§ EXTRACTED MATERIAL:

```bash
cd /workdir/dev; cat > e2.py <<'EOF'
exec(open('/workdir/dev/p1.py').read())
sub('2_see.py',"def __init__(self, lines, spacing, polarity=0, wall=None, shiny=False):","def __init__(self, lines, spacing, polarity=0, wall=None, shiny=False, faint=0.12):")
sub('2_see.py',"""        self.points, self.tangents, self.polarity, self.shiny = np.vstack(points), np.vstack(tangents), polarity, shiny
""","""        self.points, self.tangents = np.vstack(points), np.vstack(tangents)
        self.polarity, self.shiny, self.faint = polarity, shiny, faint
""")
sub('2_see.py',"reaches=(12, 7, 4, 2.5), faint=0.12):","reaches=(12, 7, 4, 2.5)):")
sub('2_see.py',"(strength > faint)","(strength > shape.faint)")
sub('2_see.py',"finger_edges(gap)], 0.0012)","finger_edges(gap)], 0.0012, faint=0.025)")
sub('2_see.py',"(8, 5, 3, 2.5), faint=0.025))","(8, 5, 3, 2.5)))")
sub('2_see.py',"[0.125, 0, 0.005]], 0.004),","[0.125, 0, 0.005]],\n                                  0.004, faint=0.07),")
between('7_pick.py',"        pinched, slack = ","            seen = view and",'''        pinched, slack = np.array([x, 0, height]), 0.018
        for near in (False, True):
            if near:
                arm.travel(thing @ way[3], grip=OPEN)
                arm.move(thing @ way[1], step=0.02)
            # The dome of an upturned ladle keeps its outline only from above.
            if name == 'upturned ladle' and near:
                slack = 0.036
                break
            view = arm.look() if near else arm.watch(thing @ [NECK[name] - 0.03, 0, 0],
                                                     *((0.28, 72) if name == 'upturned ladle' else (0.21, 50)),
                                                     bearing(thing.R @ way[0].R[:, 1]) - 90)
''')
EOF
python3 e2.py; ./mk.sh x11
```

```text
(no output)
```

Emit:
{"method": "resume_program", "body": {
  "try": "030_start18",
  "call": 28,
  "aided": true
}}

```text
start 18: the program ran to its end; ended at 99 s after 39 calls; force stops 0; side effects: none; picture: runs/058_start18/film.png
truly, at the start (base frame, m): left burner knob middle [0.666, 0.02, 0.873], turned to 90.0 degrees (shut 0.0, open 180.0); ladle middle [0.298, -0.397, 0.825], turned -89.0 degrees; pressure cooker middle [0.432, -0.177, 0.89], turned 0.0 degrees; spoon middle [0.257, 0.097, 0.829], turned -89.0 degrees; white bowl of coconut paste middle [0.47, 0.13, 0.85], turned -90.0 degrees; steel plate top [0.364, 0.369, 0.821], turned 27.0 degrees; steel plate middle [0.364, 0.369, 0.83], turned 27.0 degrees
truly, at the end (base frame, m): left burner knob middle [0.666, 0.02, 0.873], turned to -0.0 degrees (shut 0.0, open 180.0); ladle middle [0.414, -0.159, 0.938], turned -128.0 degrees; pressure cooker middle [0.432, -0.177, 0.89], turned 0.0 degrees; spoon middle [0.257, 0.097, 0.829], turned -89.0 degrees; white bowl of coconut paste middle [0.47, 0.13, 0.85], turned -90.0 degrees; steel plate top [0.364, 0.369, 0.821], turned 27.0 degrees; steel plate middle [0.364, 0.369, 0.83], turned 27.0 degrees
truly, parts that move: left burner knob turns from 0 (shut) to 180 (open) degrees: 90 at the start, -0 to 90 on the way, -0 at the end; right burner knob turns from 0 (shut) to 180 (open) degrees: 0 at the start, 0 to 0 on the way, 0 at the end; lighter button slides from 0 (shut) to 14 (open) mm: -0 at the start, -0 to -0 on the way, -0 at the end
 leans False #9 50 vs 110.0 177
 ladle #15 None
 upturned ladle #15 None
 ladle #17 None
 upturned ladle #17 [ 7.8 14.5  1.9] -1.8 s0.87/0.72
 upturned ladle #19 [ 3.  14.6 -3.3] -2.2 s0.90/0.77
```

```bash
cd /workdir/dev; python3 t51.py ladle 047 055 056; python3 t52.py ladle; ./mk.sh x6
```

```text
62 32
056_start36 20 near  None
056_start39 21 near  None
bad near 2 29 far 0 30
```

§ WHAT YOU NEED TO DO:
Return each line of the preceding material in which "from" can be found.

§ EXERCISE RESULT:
            # The dome of an upturned ladle keeps its outline only from above.
truly, parts that move: left burner knob turns from 0 (shut) to 180 (open) degrees: 90 at the start, -0 to 90 on the way, -0 at the end; right burner knob turns from 0 (shut) to 180 (open) degrees: 0 at the start, 0 to 0 on the way, 0 at the end; lighter button slides from 0 (shut) to 14 (open) mm: -0 at the start, -0 to -0 on the way, -0 at the end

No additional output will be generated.